— Понимаю, нужно устранить.
— В самое ближайшее время. Прямо сейчас туда езжай, к утру, чтобы в морге лежал. Как ты его найдешь, кого распросишь и все остальное, меня не интересует.
— Ясно, — коротко ответил Низкий.
— Последнее… — Высокий замялся, точно размышляя, спрашивать или нет. Но все же сказал. — Неужто так и не покажешь лицо. Меня-то ты знаешь, не ровен час поймают тебя, вряд ли запираться будешь.
— Меня нельзя поймать. И даже, если все же это произойдет, можете быть спокойны. Нет таких пыток, под которыми я бы сознался в том, что знаю. Все, что вам надо знать — мой хозяин наказал исполнять все ваши распоряжения, все остальное пустое.
— Ну-ну, — хмыкнул собеседник. — Вот потому вас, гоблинарцев, и не любит никто. Ясно никогда не выражаетесь, себе на уме.
— Я не говорил, что гоблинарец, — сказал Низкий. — Мне идти уже, светать скоро начнет, или еще что сказать хотите?
— Иди уже, каверзник.
Странной, чуть подпрыгивающей походкой, выскочил во внутренний двор Невысокий. Ночь Моршанская хоть и звездная выдалась, луна вон тоже серебристым боком подсвечивает, а все же не удалось в нем ровно ничего разлядеть. Сам непонятный, человек или прочий, фигура в черное завернута, только пристальнее присматриваться начнешь, а он до угла дошел и юрк куда-то, будто и не было его.

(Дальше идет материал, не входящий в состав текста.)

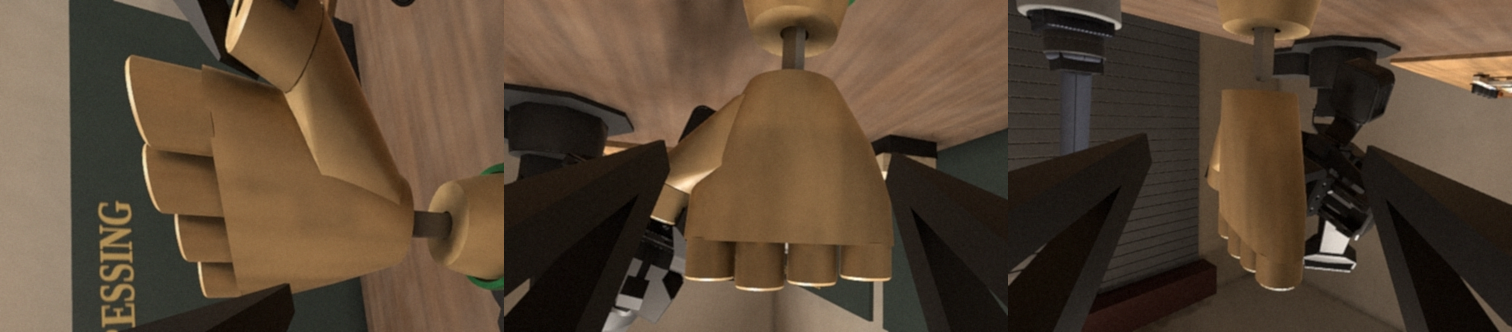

Если б кто чужой подслушивал, шпик затаившийся или сам Господь Бог, то ожидал бы после, чтобы Высокий вышел. Ан нет. Заглянешь в пристройку, там пусто уже, только дверь вовнутрь неплотно затворена. Оно что значит? Что если и был кто здесь, то ушел через полицмейстерство. Может и вовсе не покинул его, а до сих пор там ходит.
Только Моршану к тому равнодушен, столица Славии спит беспробудным сном. И все равно ей, что тут заговорщики толкуют, что в полицмейстерстве человек с дурной совестью появился, что вскорости в Захожей слободе не самый честный эльфариец умрет. Безразличен ко всему Моршан, не верит чужим слезам и горестям, впрочем, как и всегда.
Крепкий табурет под орчуком скрипнул, но с его тяжелой тушей справился. Вздохнул Мих, отер пот, по шее скатывающийся, — так часто бывает, когда с улицы раскаленной в погреб земляной заходишь или ледник, — и стал за хозяином следить. Витольд Львович снова марлю к лицу поднес, но вопреки духу (хотя вовсе и не смердит покойник, вполне ничего) близко подошел.
Элариэль лежал перед ним. Самый обычный эльфиец: руки рыхлы, ноги худы, живот по бокам растекся. Только кожа странно потемнела, но доктор (к слову, тот же, что и в прошлый раз) сказал, оттого, дескать, что кровь свернулась. Нос и вправду, как оговорено было, на бок скошен заметно так, про глаз теперь не разобрать, оба закрыты. Сбоку, у сердца, прореха с застывшей темной юшкой. Но не аккуратная, как у Логофета была, а небрежная, развороченная.
— Удар нанесен сбоку, меж ребер, — точно услышал мысли Миха покойный доктор. — Могу предположить, что эльфиец спал…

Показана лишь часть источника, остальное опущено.